2023-04-25 Thread Chris Johns
On 25/4/2023 5:35 pm, Sebastian Huber wrote:
> Tooling makes sense if you have a high change rate. 

That is not the use case I am discussing and it is not a factor.

> This is not the case for the RTEMS build specification items.

I am not saying it is.

> For which use case do we need tooling support?

We need tooling to lets us all understand this build system. YAML is easy to
learn however the data-structures, rules and the large number of file fragments
we have are complex and not apparent to anyone looking at it even if you have
invested time doing so. It reflects the fact that RTEMS is complicated to build.
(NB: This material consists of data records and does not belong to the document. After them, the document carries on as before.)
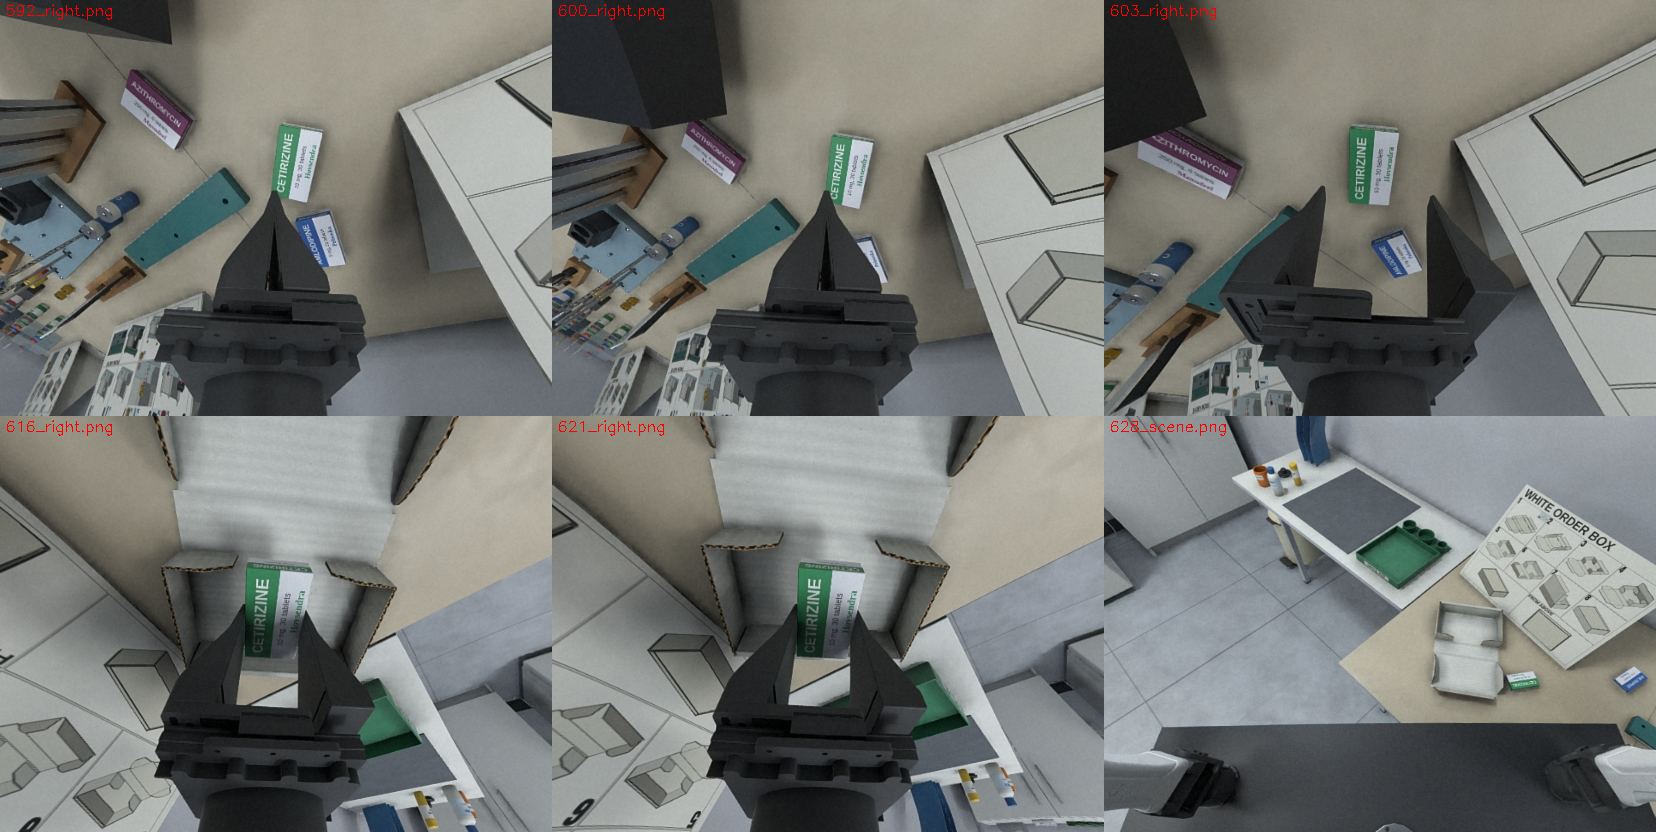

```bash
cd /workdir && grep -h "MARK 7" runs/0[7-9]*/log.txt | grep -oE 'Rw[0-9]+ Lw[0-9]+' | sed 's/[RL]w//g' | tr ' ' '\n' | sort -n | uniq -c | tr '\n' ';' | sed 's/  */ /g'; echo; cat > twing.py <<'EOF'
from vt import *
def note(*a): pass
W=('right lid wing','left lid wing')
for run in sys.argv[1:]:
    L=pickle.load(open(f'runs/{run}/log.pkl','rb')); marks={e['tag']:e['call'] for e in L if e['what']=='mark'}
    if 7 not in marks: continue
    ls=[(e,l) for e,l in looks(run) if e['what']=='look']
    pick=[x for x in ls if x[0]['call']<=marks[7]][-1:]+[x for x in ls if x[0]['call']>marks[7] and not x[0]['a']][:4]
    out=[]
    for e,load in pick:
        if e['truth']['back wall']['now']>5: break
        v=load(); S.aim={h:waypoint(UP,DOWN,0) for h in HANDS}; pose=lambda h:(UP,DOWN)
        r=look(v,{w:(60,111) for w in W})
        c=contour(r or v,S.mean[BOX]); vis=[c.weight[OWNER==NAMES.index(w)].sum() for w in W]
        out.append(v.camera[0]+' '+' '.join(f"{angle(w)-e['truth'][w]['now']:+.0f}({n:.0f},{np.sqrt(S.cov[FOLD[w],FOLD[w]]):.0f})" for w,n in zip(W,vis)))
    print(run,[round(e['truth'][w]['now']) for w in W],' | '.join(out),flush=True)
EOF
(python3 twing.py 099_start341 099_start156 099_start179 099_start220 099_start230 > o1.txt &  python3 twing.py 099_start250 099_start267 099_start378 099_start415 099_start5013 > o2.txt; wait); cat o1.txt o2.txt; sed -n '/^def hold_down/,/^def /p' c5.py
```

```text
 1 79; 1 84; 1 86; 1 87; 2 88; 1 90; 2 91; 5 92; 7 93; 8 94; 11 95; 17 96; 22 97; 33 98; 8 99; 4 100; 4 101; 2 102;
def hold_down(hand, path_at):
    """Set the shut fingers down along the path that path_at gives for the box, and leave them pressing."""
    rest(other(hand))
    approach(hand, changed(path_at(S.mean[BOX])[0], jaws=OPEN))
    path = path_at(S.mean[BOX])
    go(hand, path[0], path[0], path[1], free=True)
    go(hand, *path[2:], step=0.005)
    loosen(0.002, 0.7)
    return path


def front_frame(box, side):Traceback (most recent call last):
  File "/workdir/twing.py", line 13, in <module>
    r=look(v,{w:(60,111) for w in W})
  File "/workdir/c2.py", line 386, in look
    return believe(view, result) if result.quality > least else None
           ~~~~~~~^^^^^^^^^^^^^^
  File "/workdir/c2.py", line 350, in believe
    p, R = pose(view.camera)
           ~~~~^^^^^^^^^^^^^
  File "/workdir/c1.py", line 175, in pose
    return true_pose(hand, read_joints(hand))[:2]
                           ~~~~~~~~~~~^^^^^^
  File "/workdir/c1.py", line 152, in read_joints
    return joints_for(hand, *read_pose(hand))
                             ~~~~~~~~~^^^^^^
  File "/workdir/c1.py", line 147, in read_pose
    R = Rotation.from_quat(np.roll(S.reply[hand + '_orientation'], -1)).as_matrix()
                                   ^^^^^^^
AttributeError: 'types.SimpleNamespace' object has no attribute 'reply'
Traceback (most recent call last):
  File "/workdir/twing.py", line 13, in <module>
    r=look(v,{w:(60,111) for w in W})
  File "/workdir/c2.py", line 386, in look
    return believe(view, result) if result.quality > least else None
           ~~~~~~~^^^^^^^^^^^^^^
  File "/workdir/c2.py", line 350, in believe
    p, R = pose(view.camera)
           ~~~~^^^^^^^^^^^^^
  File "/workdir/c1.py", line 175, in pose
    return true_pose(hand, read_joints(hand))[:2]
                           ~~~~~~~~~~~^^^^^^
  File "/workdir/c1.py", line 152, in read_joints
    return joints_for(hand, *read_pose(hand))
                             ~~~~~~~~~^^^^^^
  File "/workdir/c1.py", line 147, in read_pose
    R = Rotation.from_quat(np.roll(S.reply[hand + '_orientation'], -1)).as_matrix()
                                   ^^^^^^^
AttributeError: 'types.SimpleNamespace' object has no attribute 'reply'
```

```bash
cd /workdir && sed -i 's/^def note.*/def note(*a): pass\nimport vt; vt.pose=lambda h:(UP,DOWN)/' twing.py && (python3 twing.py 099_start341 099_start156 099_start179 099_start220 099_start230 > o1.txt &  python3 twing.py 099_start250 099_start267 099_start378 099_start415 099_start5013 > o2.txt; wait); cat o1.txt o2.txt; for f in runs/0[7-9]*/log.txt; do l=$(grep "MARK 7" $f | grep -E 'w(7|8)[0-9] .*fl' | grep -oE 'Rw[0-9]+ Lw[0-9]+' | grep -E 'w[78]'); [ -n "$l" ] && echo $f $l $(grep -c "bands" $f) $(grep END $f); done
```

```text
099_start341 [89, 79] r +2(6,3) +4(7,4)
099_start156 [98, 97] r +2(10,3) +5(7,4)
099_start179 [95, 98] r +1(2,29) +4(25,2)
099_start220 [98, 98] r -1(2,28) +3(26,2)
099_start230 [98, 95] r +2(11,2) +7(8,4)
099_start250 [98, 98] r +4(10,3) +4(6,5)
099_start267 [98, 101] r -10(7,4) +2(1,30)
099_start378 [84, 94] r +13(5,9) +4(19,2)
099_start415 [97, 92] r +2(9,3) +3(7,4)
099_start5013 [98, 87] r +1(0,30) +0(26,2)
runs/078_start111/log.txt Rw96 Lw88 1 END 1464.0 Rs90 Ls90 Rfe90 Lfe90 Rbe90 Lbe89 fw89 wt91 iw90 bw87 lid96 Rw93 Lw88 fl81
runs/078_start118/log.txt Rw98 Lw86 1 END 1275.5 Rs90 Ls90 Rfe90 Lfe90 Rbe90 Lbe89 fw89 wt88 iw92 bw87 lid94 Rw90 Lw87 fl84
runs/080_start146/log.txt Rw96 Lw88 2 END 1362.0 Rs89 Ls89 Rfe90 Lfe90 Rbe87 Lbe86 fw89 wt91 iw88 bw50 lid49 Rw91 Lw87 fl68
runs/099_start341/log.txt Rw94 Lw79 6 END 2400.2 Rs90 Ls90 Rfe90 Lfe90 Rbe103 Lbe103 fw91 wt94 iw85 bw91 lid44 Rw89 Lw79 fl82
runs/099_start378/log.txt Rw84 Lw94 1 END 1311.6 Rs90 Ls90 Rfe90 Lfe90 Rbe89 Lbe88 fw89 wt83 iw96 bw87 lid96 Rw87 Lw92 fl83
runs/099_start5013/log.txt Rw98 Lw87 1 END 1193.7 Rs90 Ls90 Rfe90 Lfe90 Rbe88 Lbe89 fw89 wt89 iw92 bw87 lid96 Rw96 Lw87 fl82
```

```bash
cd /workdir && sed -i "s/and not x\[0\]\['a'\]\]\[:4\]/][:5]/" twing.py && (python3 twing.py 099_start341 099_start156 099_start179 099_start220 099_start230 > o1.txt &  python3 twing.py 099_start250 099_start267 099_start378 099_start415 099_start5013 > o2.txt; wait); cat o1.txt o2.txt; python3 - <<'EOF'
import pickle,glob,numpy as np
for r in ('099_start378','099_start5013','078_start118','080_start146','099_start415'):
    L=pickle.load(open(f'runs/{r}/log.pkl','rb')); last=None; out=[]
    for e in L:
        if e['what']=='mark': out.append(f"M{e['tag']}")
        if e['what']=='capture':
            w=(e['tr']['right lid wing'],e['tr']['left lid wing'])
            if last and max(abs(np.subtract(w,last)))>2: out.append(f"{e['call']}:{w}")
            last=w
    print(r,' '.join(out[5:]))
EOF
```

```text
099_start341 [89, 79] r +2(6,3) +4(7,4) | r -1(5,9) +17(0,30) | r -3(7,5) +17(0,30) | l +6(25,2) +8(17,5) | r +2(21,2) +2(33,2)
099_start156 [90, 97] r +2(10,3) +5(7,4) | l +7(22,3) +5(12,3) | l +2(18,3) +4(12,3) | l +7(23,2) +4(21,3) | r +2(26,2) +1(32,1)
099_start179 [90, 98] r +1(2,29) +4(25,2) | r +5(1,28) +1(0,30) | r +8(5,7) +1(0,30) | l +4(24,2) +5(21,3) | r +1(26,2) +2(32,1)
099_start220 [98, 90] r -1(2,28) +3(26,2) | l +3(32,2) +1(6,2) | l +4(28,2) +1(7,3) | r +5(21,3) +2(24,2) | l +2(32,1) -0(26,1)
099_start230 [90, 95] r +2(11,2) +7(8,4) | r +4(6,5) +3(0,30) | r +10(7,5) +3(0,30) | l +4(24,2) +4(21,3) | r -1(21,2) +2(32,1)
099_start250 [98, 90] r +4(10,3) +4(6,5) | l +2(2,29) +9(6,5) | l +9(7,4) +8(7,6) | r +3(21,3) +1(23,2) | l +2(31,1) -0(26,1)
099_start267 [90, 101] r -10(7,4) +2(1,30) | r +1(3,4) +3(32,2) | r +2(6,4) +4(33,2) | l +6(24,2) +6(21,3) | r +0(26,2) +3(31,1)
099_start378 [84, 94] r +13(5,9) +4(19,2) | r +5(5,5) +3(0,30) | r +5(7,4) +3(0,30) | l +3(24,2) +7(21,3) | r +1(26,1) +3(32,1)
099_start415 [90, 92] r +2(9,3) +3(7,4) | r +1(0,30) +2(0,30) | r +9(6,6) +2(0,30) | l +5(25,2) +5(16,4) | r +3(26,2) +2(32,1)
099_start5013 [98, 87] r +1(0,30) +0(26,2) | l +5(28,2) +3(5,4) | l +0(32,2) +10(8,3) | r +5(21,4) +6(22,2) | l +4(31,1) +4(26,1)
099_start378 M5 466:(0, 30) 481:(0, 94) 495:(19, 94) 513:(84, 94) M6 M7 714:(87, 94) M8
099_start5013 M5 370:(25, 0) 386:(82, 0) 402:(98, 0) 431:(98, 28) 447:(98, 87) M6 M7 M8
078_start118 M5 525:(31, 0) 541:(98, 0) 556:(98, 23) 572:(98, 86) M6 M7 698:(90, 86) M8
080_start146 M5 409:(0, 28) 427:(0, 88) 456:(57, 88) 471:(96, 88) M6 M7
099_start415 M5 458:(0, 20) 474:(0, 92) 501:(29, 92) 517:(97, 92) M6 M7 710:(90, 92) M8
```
I am advocate for what we have and will continue to be one so I am attempting to
address some things we could do better. History has shown the RTEMS core
developers are not great judges of the community's view of the project's
usability and accessibility.

The analogy is to consider the git command then the roles github and gitlab
provide with their user interfaces and tooling.

> For a new option or BSP, you just copy and past from existing files/BSPs.
> Changing a specific part of an existing file is just copy and paste some lines
> and edit them in most cases.

My experience tells me it is not as simple as this. There is an element of guess
work a change is right. The recent dependency cases highlighted this and the
need for checking of some form to be present in the rtems.git repo.

We need to step back and consider the role of the build system before we discuss
implementation details.

The first requirement by a large margin is ease of use for users and the
community to make contributions. Meeting this requirement can be done a number
of ways. For example a user focused format for the relationships rather than one
that aids machine integration. The original ground work Amar did for the move to
waf was to define the build in Python as documented by waf. It was simple and
transparent. Another example is a machine focused format however we need tooling
to help the users manage making changes and accessing what is happening without
needing to learn the details of how it is implemented.

For tooling my order of importance is:

1. Visualise the structures and dependencies in a human readable manner. An
indication of which file is doing what would be helpful.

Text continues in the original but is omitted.